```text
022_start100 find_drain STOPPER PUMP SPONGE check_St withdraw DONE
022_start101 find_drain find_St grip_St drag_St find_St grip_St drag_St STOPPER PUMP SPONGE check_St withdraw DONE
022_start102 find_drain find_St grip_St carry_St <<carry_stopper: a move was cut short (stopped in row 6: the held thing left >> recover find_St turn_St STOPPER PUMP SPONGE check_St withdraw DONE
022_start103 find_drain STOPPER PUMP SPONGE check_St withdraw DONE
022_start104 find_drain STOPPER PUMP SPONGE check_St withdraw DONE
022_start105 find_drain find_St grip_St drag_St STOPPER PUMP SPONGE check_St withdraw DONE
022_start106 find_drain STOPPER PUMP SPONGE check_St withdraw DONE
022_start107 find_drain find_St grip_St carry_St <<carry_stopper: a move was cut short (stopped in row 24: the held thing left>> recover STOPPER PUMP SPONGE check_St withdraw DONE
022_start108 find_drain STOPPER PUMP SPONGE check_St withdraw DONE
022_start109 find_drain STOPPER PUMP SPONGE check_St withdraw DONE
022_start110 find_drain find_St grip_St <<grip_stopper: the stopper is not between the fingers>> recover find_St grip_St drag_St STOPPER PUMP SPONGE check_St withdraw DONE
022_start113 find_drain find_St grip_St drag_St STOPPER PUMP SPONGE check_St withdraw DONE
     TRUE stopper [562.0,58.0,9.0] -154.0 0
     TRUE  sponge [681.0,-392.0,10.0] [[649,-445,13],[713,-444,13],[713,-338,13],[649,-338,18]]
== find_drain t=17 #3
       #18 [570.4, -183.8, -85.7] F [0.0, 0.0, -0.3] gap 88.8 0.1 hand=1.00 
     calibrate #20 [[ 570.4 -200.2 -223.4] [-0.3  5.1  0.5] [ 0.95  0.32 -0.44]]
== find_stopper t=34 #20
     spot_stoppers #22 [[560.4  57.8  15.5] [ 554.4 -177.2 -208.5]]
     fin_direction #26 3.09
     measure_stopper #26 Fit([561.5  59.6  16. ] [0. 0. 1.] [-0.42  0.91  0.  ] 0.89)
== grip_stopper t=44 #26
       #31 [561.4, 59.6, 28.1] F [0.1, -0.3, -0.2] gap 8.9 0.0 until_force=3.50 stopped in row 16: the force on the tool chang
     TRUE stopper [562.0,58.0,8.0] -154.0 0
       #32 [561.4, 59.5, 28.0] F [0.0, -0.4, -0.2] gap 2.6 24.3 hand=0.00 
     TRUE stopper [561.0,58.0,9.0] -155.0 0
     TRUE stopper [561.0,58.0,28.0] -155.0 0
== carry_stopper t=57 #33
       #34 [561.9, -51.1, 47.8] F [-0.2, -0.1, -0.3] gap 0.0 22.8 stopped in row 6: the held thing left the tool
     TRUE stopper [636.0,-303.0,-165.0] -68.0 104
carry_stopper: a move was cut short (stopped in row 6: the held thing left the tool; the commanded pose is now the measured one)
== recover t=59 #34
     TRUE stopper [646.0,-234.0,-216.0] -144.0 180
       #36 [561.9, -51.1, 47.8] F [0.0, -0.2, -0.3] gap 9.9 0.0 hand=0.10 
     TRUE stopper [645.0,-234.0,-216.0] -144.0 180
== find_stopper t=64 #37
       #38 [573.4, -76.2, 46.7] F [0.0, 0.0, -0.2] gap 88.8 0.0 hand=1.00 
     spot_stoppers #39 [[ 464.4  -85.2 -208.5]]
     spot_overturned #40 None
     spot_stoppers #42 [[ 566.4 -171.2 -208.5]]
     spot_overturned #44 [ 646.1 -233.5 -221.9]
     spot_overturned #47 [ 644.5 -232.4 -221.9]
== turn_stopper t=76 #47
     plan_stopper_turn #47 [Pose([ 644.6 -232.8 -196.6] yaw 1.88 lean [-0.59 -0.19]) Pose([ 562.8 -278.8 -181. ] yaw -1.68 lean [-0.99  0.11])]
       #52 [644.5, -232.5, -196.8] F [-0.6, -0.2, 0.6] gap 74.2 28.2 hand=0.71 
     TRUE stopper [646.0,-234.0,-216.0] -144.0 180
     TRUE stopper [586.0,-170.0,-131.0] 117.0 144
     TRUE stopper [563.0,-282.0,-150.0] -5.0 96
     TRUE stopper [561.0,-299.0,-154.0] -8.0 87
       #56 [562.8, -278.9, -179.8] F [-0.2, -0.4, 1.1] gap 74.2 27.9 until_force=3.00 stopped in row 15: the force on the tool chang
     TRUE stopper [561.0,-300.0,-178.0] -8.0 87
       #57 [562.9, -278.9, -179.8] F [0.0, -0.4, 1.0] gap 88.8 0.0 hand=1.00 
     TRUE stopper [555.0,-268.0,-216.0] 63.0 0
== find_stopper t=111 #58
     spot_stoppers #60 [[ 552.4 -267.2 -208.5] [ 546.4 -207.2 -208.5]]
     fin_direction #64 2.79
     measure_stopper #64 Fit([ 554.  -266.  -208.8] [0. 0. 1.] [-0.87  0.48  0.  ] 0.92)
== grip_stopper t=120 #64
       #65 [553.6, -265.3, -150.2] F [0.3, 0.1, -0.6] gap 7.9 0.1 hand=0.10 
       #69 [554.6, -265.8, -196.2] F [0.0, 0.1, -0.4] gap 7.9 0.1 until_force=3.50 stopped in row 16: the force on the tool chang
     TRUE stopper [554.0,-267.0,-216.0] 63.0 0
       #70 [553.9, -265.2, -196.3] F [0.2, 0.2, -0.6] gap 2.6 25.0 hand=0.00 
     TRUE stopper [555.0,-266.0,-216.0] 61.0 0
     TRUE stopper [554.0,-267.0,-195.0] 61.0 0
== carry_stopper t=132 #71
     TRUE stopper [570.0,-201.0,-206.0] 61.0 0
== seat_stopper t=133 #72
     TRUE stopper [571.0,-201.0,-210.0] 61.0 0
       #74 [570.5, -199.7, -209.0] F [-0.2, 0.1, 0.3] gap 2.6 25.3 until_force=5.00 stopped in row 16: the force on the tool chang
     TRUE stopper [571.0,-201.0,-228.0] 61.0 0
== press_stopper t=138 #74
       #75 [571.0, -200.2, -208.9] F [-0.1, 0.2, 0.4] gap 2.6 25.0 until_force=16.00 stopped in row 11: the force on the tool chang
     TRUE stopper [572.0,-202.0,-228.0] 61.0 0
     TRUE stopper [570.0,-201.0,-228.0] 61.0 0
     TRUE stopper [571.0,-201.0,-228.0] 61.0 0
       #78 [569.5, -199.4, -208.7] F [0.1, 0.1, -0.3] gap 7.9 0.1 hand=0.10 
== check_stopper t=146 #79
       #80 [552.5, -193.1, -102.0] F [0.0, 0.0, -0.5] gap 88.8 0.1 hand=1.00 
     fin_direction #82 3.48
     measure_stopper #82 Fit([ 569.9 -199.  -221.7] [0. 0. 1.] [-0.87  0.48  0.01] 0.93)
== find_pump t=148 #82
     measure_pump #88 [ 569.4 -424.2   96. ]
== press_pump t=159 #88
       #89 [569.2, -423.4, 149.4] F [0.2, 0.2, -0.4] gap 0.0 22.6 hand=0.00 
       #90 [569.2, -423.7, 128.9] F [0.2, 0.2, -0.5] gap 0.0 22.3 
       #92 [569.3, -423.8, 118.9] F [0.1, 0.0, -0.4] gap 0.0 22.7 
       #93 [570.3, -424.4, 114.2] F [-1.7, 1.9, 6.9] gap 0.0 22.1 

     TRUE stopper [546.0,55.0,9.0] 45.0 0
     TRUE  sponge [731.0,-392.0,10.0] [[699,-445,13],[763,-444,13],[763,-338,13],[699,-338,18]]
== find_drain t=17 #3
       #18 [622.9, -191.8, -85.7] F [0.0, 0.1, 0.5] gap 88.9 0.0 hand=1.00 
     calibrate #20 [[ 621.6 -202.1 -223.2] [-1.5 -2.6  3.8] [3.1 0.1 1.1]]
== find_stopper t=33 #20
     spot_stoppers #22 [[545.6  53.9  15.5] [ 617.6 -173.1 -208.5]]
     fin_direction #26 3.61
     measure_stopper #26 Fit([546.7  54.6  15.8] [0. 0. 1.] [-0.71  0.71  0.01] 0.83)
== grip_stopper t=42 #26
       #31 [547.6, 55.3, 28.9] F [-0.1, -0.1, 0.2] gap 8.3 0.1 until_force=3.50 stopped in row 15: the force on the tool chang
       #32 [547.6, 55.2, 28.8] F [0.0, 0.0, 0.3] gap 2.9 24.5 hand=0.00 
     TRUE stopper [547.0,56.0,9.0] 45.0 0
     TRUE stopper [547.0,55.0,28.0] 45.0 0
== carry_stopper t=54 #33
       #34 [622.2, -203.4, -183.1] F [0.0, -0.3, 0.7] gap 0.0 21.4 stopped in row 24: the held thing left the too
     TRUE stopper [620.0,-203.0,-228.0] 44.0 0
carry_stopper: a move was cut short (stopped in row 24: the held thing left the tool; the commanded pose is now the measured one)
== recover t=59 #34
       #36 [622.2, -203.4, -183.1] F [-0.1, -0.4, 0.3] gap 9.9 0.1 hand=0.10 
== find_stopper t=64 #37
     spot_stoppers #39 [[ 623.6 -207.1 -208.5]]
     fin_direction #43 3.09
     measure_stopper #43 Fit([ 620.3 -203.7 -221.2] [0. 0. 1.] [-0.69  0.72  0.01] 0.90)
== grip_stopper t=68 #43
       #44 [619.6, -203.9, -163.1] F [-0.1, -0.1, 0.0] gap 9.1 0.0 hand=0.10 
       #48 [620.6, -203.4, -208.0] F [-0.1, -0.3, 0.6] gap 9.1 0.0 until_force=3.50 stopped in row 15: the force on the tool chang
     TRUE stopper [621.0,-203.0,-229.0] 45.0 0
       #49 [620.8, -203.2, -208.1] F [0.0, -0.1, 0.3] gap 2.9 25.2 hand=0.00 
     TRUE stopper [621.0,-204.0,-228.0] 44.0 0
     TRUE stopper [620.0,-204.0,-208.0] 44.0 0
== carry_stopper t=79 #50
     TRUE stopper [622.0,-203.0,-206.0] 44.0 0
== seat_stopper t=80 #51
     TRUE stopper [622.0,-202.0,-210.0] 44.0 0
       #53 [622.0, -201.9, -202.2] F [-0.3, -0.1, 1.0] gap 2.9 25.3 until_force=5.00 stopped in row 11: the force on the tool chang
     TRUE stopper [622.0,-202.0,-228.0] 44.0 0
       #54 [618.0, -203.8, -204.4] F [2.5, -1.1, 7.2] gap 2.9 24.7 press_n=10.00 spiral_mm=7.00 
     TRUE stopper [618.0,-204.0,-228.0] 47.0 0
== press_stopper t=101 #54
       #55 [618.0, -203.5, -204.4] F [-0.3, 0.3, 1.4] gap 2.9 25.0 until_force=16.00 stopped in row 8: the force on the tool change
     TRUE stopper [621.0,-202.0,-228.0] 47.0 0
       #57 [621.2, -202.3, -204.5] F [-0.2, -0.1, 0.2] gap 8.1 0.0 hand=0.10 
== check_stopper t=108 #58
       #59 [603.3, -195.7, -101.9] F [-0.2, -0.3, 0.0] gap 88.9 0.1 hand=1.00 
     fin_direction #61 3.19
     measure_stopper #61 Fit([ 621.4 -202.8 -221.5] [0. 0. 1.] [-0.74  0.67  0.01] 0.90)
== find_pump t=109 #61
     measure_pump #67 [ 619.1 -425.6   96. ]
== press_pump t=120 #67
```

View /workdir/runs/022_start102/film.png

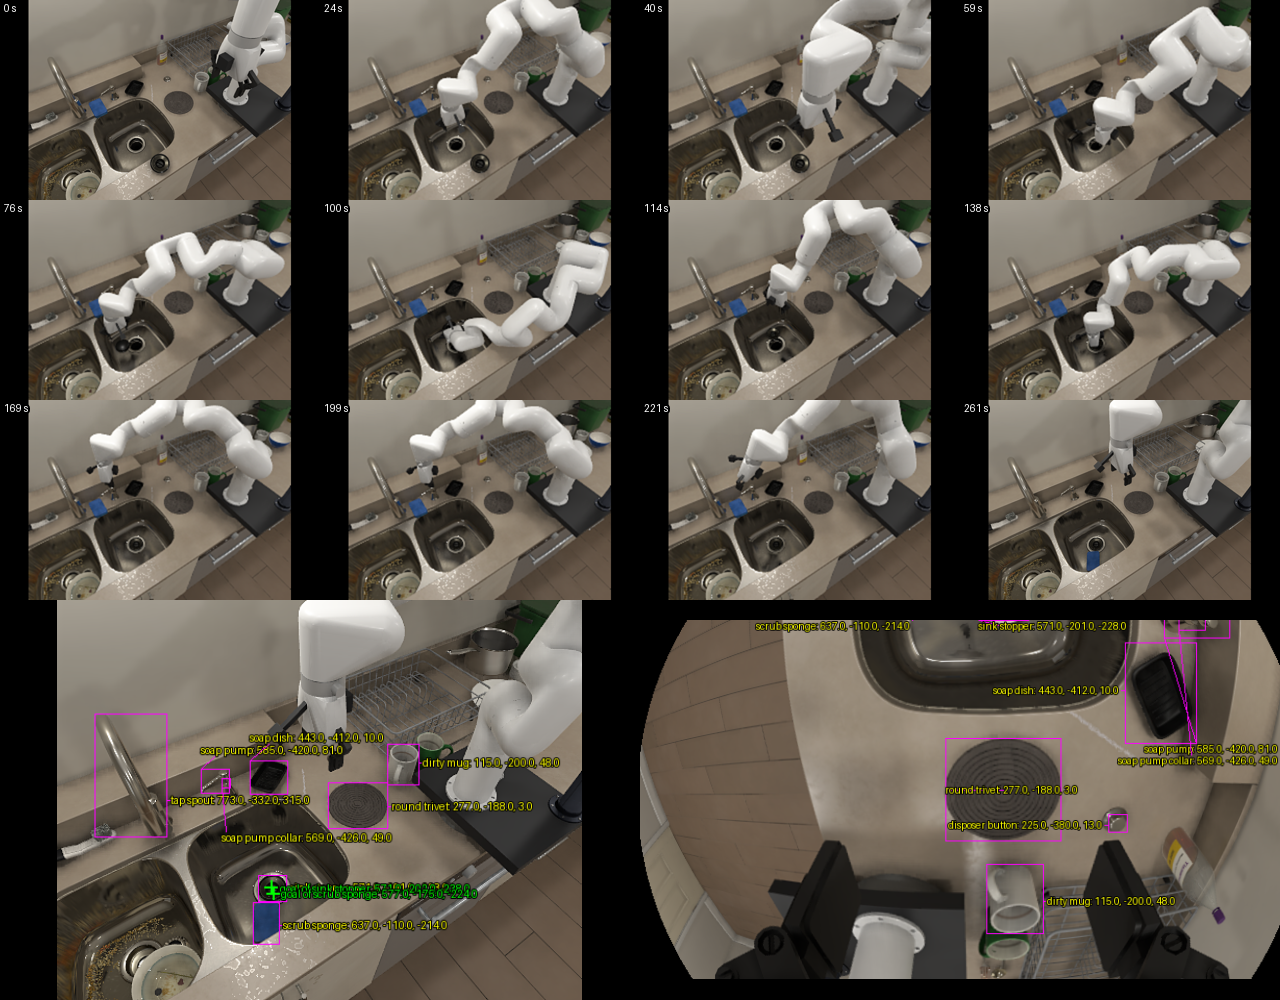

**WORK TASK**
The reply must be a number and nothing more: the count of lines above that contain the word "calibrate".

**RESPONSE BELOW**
2